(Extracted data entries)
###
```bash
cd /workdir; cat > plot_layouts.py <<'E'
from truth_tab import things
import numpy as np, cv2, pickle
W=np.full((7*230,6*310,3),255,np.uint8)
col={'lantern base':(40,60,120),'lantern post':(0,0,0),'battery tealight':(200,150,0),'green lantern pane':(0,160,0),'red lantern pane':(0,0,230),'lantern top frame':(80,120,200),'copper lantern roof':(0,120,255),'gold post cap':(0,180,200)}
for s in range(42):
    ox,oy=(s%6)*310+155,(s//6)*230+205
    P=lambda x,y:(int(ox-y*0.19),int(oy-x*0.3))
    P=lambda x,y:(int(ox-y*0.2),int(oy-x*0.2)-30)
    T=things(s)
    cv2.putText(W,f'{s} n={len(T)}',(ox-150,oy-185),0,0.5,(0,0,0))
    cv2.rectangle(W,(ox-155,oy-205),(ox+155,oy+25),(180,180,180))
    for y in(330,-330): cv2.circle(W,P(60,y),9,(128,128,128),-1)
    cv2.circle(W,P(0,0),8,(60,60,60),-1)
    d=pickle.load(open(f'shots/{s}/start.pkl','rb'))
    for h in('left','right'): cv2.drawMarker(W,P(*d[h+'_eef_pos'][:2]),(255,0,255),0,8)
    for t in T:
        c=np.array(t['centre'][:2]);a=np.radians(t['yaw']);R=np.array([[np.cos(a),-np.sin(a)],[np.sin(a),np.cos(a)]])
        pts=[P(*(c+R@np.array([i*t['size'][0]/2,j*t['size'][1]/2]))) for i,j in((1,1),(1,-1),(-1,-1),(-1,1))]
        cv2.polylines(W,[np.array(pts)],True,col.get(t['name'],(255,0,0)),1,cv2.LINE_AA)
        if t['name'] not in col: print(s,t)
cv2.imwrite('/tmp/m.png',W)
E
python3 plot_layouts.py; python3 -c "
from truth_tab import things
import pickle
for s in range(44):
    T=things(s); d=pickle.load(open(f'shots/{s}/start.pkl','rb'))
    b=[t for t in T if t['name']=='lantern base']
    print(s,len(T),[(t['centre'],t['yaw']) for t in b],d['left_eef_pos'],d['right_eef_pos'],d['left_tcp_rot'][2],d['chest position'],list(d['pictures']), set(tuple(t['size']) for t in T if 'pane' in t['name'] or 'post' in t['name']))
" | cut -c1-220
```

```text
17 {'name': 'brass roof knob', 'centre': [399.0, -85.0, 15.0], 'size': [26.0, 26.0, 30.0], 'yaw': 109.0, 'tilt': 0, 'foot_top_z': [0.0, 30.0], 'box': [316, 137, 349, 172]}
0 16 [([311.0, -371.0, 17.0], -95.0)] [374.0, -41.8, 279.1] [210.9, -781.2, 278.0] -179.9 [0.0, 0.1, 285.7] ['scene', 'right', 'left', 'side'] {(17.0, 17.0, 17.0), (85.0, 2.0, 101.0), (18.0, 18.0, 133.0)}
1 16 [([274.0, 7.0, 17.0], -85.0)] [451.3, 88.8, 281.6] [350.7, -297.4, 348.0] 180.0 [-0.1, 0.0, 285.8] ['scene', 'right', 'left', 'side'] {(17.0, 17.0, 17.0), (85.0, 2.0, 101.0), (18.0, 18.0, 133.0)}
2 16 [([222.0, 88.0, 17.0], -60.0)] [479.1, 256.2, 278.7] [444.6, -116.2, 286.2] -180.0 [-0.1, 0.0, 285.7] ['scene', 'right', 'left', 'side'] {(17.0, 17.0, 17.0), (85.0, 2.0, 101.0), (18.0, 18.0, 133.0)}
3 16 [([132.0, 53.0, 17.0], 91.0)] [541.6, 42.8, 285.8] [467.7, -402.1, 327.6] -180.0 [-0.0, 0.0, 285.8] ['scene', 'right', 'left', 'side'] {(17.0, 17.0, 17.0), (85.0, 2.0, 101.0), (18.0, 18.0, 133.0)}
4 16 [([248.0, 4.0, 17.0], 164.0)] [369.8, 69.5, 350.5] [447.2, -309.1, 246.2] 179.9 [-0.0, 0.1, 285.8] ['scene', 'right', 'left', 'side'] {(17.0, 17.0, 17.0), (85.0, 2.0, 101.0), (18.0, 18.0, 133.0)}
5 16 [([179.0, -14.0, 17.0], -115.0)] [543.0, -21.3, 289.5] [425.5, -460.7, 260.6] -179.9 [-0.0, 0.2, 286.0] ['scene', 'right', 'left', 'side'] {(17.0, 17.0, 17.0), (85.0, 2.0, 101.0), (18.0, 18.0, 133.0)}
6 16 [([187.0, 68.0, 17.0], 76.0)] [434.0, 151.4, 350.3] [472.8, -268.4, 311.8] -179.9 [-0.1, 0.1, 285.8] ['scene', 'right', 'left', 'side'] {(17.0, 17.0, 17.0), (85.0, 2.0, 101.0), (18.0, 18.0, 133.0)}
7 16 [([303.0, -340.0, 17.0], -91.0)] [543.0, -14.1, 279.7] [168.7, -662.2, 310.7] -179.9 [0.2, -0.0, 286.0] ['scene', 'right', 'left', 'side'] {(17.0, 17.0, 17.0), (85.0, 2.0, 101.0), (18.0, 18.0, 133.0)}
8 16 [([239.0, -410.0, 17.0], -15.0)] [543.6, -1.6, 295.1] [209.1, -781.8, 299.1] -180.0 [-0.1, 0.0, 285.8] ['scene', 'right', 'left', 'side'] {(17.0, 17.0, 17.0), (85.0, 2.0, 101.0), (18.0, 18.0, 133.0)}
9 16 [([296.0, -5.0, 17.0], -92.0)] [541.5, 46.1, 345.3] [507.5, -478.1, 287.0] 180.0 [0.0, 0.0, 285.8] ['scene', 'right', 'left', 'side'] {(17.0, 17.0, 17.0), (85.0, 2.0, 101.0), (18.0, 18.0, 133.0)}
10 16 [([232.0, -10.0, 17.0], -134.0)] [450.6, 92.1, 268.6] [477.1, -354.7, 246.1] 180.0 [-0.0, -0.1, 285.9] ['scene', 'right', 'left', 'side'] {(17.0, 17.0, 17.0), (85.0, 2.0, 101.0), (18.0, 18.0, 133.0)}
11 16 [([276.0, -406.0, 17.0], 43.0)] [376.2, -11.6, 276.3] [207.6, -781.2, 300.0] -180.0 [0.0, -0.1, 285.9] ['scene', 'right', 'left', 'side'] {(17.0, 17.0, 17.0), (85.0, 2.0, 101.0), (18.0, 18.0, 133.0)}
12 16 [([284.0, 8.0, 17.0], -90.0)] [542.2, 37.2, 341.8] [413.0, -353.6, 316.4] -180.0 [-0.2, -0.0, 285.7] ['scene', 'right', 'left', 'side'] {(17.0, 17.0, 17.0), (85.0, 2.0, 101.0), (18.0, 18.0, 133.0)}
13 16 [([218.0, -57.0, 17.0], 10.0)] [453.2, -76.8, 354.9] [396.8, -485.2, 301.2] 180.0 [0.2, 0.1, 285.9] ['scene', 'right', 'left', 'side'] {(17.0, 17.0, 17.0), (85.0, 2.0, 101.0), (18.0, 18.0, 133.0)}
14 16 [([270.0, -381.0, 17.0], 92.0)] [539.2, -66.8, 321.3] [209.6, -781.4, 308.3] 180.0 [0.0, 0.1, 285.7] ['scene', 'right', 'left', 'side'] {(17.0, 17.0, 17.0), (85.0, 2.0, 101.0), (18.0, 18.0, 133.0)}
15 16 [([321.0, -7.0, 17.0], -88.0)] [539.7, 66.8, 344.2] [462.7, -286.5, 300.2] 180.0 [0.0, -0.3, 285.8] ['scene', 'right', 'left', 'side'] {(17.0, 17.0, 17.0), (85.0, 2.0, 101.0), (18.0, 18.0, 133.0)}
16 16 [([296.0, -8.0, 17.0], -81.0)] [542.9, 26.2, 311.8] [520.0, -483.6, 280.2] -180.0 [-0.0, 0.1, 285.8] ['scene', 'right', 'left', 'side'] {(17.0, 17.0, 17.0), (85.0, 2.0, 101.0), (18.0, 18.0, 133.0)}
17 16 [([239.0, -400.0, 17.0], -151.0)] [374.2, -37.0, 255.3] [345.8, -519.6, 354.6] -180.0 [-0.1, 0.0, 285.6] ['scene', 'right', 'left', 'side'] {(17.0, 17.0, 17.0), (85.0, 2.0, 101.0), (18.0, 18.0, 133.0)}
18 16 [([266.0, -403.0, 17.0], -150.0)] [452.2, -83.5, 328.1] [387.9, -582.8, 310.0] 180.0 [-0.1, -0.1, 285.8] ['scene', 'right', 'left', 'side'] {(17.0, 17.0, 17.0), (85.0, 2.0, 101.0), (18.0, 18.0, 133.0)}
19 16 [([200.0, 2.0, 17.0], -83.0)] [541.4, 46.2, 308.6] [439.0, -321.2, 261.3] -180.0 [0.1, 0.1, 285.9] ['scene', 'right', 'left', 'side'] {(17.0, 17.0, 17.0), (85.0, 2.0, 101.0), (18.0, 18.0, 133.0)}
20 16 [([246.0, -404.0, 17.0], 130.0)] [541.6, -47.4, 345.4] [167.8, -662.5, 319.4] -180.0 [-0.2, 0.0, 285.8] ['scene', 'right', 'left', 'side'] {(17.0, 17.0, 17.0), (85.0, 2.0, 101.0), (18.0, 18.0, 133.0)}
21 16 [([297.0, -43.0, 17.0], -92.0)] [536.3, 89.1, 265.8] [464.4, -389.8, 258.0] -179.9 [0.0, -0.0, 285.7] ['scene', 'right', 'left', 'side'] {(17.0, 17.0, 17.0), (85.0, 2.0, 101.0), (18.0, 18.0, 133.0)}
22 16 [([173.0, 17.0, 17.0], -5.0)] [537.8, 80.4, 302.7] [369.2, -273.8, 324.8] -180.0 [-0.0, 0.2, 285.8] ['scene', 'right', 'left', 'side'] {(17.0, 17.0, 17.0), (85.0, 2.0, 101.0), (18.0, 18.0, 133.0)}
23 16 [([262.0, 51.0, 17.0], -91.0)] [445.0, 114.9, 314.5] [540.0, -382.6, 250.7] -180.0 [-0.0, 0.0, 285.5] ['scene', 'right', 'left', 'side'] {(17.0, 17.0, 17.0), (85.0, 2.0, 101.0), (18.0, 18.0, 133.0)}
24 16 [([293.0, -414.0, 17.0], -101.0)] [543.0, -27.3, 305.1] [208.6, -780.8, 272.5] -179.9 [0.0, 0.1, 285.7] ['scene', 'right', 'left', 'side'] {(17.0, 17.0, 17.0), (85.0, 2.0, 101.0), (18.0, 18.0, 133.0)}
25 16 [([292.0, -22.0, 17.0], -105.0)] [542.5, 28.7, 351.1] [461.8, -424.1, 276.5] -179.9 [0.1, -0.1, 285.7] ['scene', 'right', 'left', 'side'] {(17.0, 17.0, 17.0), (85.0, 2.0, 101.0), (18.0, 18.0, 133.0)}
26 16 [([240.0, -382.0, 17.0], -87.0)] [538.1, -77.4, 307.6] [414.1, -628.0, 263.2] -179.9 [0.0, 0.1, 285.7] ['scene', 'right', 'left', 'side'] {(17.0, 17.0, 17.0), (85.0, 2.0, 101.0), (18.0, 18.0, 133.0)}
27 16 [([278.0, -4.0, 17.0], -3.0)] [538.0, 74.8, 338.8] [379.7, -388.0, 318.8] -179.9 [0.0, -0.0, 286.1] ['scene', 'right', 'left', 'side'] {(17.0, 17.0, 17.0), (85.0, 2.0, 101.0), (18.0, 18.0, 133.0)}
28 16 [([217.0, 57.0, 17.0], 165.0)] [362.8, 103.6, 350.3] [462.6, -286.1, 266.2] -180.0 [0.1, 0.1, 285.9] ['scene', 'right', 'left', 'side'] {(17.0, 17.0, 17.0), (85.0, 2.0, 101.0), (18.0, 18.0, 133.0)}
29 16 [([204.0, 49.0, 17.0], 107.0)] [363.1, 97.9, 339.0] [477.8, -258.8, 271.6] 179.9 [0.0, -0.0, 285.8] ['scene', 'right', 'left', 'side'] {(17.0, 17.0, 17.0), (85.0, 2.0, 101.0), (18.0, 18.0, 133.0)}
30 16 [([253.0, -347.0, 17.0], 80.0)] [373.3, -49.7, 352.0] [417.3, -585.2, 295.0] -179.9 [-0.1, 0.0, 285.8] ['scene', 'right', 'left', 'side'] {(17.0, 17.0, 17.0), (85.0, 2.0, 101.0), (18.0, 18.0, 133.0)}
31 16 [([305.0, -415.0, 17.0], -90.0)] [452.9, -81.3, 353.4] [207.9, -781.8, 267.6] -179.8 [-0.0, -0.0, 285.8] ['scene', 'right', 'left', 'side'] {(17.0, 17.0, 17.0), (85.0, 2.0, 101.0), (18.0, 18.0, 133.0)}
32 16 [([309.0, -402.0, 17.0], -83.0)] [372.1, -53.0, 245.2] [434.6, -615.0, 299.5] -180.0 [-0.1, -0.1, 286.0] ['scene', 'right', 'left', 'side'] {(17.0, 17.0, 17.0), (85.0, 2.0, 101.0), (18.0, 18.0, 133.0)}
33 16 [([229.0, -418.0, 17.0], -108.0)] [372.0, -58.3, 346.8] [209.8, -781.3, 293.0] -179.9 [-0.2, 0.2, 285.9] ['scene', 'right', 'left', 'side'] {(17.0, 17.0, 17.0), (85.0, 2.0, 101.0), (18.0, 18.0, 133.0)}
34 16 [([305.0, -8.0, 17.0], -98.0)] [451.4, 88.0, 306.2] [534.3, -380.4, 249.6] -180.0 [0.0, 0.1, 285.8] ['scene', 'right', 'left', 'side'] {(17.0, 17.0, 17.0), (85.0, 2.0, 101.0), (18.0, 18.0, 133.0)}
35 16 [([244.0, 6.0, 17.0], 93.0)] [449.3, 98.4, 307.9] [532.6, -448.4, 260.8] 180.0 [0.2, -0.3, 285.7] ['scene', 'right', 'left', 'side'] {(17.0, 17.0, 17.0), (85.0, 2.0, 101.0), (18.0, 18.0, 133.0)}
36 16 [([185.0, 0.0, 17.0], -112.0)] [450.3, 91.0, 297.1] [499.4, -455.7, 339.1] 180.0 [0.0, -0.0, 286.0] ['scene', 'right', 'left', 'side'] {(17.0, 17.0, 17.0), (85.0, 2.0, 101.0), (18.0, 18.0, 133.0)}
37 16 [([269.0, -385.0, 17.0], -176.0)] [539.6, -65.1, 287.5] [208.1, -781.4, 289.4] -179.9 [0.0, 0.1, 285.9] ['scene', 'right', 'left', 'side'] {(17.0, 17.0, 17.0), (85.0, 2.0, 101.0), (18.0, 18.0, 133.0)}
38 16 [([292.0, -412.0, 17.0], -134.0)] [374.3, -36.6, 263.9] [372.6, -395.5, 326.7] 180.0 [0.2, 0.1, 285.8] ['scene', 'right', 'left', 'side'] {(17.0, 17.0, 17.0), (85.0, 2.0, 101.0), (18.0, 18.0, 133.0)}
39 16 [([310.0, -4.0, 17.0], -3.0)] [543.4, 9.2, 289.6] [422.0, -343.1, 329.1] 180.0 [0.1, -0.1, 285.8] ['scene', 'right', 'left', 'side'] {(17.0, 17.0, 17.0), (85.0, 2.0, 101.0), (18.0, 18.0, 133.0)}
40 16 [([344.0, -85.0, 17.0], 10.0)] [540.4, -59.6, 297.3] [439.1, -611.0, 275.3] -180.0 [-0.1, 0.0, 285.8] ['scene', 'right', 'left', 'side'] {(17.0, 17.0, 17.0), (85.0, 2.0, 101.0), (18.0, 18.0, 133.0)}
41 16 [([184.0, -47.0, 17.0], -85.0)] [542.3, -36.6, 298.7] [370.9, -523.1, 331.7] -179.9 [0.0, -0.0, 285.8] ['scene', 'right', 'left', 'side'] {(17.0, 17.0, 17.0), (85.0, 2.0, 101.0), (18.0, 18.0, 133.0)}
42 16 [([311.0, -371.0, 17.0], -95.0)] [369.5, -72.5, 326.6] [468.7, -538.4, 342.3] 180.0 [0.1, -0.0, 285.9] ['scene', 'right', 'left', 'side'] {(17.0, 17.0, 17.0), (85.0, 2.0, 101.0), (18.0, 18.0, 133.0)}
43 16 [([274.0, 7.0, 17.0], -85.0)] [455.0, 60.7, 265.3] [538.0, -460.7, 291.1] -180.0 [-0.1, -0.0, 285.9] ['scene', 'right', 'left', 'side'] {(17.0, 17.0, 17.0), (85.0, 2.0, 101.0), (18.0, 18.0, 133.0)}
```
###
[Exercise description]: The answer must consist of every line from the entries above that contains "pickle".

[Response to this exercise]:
import numpy as np, cv2, pickle
    d=pickle.load(open(f'shots/{s}/start.pkl','rb'))
import pickle
    T=things(s); d=pickle.load(open(f'shots/{s}/start.pkl','rb'))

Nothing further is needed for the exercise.